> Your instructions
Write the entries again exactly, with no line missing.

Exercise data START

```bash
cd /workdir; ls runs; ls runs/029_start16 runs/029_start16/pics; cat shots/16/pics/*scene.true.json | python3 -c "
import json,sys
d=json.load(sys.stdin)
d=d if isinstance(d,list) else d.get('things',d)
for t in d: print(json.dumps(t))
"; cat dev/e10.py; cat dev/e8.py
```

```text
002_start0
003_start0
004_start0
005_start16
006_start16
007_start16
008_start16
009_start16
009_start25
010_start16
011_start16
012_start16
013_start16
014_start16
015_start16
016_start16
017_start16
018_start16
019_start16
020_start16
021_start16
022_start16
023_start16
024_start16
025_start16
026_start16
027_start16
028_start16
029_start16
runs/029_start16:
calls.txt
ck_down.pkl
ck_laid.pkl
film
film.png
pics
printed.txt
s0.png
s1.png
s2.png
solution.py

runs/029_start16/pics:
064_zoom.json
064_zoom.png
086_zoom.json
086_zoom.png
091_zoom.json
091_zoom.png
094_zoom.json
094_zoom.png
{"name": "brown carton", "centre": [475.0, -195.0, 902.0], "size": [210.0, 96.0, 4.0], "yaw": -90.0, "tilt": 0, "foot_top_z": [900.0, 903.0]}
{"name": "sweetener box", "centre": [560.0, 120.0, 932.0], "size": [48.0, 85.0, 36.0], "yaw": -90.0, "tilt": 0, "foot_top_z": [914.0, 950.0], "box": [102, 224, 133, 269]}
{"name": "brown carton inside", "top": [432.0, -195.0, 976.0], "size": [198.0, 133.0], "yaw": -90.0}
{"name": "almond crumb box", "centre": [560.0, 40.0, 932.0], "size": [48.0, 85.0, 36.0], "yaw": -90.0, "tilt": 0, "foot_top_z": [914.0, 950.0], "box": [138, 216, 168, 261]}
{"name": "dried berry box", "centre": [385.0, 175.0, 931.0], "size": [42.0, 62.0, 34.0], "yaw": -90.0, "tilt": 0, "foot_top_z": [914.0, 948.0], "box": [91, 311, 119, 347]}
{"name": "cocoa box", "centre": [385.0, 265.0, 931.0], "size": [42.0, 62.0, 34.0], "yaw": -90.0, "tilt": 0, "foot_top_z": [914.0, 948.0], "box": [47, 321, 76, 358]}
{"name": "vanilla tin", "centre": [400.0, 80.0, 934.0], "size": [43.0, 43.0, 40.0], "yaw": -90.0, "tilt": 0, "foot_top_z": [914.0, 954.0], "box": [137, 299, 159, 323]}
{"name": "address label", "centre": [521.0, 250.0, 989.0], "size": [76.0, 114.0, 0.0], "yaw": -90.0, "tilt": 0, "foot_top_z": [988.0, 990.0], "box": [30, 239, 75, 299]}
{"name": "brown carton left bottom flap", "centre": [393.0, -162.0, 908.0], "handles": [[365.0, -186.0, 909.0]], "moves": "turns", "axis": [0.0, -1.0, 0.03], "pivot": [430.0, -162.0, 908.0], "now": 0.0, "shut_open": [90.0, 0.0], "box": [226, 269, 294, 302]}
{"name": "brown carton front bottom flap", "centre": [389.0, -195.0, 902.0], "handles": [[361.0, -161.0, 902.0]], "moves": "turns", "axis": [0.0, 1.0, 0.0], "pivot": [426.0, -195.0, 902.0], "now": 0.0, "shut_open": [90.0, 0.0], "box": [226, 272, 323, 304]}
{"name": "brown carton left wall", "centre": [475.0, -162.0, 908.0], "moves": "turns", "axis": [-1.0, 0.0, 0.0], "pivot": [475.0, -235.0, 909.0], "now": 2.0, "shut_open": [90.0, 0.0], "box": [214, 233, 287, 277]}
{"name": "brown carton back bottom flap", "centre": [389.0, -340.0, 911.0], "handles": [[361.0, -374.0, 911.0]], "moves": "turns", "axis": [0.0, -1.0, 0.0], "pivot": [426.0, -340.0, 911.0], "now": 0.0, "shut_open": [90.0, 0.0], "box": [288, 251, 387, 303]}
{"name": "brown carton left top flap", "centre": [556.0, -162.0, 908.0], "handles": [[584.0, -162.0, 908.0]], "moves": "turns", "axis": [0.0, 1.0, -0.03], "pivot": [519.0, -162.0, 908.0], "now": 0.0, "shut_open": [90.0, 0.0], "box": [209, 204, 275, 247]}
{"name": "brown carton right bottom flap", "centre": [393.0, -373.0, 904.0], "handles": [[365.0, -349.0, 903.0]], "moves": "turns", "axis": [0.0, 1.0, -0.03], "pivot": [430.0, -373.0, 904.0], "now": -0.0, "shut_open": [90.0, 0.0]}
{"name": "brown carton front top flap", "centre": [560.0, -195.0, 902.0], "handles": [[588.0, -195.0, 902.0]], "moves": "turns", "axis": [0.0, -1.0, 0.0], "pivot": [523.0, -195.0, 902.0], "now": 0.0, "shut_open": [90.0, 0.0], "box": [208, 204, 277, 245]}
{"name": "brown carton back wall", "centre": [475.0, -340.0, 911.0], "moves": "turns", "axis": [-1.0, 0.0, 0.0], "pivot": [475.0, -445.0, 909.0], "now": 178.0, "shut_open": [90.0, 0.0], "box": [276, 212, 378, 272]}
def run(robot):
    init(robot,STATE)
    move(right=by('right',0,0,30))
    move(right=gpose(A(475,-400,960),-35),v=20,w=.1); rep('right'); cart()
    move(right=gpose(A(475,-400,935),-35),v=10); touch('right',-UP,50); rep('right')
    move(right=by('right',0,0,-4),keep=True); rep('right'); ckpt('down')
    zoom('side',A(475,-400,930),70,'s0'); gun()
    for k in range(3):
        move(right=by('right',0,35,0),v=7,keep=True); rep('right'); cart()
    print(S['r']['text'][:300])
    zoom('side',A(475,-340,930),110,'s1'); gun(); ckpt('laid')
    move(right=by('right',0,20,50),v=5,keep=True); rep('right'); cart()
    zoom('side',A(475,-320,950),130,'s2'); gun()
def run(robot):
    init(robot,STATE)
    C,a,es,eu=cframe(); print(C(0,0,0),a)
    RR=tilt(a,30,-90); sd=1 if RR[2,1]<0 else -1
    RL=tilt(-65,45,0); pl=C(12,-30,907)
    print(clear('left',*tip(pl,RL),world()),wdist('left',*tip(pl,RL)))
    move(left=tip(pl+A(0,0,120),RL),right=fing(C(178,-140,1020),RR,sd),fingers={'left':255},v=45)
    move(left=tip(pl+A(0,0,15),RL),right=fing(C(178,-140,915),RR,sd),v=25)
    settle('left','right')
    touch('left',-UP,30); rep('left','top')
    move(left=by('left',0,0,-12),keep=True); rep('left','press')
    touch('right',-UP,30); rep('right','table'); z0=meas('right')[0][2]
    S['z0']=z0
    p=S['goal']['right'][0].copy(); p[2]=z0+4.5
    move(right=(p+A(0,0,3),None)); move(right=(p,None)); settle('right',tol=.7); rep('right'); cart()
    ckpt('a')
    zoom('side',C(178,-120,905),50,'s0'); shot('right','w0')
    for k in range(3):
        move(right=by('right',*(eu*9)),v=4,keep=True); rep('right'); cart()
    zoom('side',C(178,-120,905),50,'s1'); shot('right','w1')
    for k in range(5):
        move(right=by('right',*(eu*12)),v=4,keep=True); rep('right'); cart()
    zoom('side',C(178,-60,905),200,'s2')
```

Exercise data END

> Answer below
```bash
cd /workdir; ls runs; ls runs/029_start16 runs/029_start16/pics; cat shots/16/pics/*scene.true.json | python3 -c "
import json,sys
d=json.load(sys.stdin)
d=d if isinstance(d,list) else d.get('things',d)
for t in d: print(json.dumps(t))
"; cat dev/e10.py; cat dev/e8.py
```

```text
002_start0
003_start0
004_start0
005_start16
006_start16
007_start16
008_start16
009_start16
009_start25
010_start16
011_start16
012_start16
013_start16
014_start16
015_start16
016_start16
017_start16
018_start16
019_start16
020_start16
021_start16
022_start16
023_start16
024_start16
025_start16
026_start16
027_start16
028_start16
029_start16
runs/029_start16:
calls.txt
ck_down.pkl
ck_laid.pkl
film
film.png
pics
printed.txt
s0.png
s1.png
s2.png
solution.py

runs/029_start16/pics:
064_zoom.json
064_zoom.png
086_zoom.json
086_zoom.png
091_zoom.json
091_zoom.png
094_zoom.json
094_zoom.png
{"name": "brown carton", "centre": [475.0, -195.0, 902.0], "size": [210.0, 96.0, 4.0], "yaw": -90.0, "tilt": 0, "foot_top_z": [900.0, 903.0]}
{"name": "sweetener box", "centre": [560.0, 120.0, 932.0], "size": [48.0, 85.0, 36.0], "yaw": -90.0, "tilt": 0, "foot_top_z": [914.0, 950.0], "box": [102, 224, 133, 269]}
{"name": "brown carton inside", "top": [432.0, -195.0, 976.0], "size": [198.0, 133.0], "yaw": -90.0}
{"name": "almond crumb box", "centre": [560.0, 40.0, 932.0], "size": [48.0, 85.0, 36.0], "yaw": -90.0, "tilt": 0, "foot_top_z": [914.0, 950.0], "box": [138, 216, 168, 261]}
{"name": "dried berry box", "centre": [385.0, 175.0, 931.0], "size": [42.0, 62.0, 34.0], "yaw": -90.0, "tilt": 0, "foot_top_z": [914.0, 948.0], "box": [91, 311, 119, 347]}
{"name": "cocoa box", "centre": [385.0, 265.0, 931.0], "size": [42.0, 62.0, 34.0], "yaw": -90.0, "tilt": 0, "foot_top_z": [914.0, 948.0], "box": [47, 321, 76, 358]}
{"name": "vanilla tin", "centre": [400.0, 80.0, 934.0], "size": [43.0, 43.0, 40.0], "yaw": -90.0, "tilt": 0, "foot_top_z": [914.0, 954.0], "box": [137, 299, 159, 323]}
{"name": "address label", "centre": [521.0, 250.0, 989.0], "size": [76.0, 114.0, 0.0], "yaw": -90.0, "tilt": 0, "foot_top_z": [988.0, 990.0], "box": [30, 239, 75, 299]}
{"name": "brown carton left bottom flap", "centre": [393.0, -162.0, 908.0], "handles": [[365.0, -186.0, 909.0]], "moves": "turns", "axis": [0.0, -1.0, 0.03], "pivot": [430.0, -162.0, 908.0], "now": 0.0, "shut_open": [90.0, 0.0], "box": [226, 269, 294, 302]}
{"name": "brown carton front bottom flap", "centre": [389.0, -195.0, 902.0], "handles": [[361.0, -161.0, 902.0]], "moves": "turns", "axis": [0.0, 1.0, 0.0], "pivot": [426.0, -195.0, 902.0], "now": 0.0, "shut_open": [90.0, 0.0], "box": [226, 272, 323, 304]}
{"name": "brown carton left wall", "centre": [475.0, -162.0, 908.0], "moves": "turns", "axis": [-1.0, 0.0, 0.0], "pivot": [475.0, -235.0, 909.0], "now": 2.0, "shut_open": [90.0, 0.0], "box": [214, 233, 287, 277]}
{"name": "brown carton back bottom flap", "centre": [389.0, -340.0, 911.0], "handles": [[361.0, -374.0, 911.0]], "moves": "turns", "axis": [0.0, -1.0, 0.0], "pivot": [426.0, -340.0, 911.0], "now": 0.0, "shut_open": [90.0, 0.0], "box": [288, 251, 387, 303]}
{"name": "brown carton left top flap", "centre": [556.0, -162.0, 908.0], "handles": [[584.0, -162.0, 908.0]], "moves": "turns", "axis": [0.0, 1.0, -0.03], "pivot": [519.0, -162.0, 908.0], "now": 0.0, "shut_open": [90.0, 0.0], "box": [209, 204, 275, 247]}
{"name": "brown carton right bottom flap", "centre": [393.0, -373.0, 904.0], "handles": [[365.0, -349.0, 903.0]], "moves": "turns", "axis": [0.0, 1.0, -0.03], "pivot": [430.0, -373.0, 904.0], "now": -0.0, "shut_open": [90.0, 0.0]}
{"name": "brown carton front top flap", "centre": [560.0, -195.0, 902.0], "handles": [[588.0, -195.0, 902.0]], "moves": "turns", "axis": [0.0, -1.0, 0.0], "pivot": [523.0, -195.0, 902.0], "now": 0.0, "shut_open": [90.0, 0.0], "box": [208, 204, 277, 245]}
{"name": "brown carton back wall", "centre": [475.0, -340.0, 911.0], "moves": "turns", "axis": [-1.0, 0.0, 0.0], "pivot": [475.0, -445.0, 909.0], "now": 178.0, "shut_open": [90.0, 0.0], "box": [276, 212, 378, 272]}
def run(robot):
    init(robot,STATE)
    move(right=by('right',0,0,30))
    move(right=gpose(A(475,-400,960),-35),v=20,w=.1); rep('right'); cart()
    move(right=gpose(A(475,-400,935),-35),v=10); touch('right',-UP,50); rep('right')
    move(right=by('right',0,0,-4),keep=True); rep('right'); ckpt('down')
    zoom('side',A(475,-400,930),70,'s0'); gun()
    for k in range(3):
        move(right=by('right',0,35,0),v=7,keep=True); rep('right'); cart()
    print(S['r']['text'][:300])
    zoom('side',A(475,-340,930),110,'s1'); gun(); ckpt('laid')
    move(right=by('right',0,20,50),v=5,keep=True); rep('right'); cart()
    zoom('side',A(475,-320,950),130,'s2'); gun()
def run(robot):
    init(robot,STATE)
    C,a,es,eu=cframe(); print(C(0,0,0),a)
    RR=tilt(a,30,-90); sd=1 if RR[2,1]<0 else -1
    RL=tilt(-65,45,0); pl=C(12,-30,907)
    print(clear('left',*tip(pl,RL),world()),wdist('left',*tip(pl,RL)))
    move(left=tip(pl+A(0,0,120),RL),right=fing(C(178,-140,1020),RR,sd),fingers={'left':255},v=45)
    move(left=tip(pl+A(0,0,15),RL),right=fing(C(178,-140,915),RR,sd),v=25)
    settle('left','right')
    touch('left',-UP,30); rep('left','top')
    move(left=by('left',0,0,-12),keep=True); rep('left','press')
    touch('right',-UP,30); rep('right','table'); z0=meas('right')[0][2]
    S['z0']=z0
    p=S['goal']['right'][0].copy(); p[2]=z0+4.5
    move(right=(p+A(0,0,3),None)); move(right=(p,None)); settle('right',tol=.7); rep('right'); cart()
    ckpt('a')
    zoom('side',C(178,-120,905),50,'s0'); shot('right','w0')
    for k in range(3):
        move(right=by('right',*(eu*9)),v=4,keep=True); rep('right'); cart()
    zoom('side',C(178,-120,905),50,'s1'); shot('right','w1')
    for k in range(5):
        move(right=by('right',*(eu*12)),v=4,keep=True); rep('right'); cart()
    zoom('side',C(178,-60,905),200,'s2')
```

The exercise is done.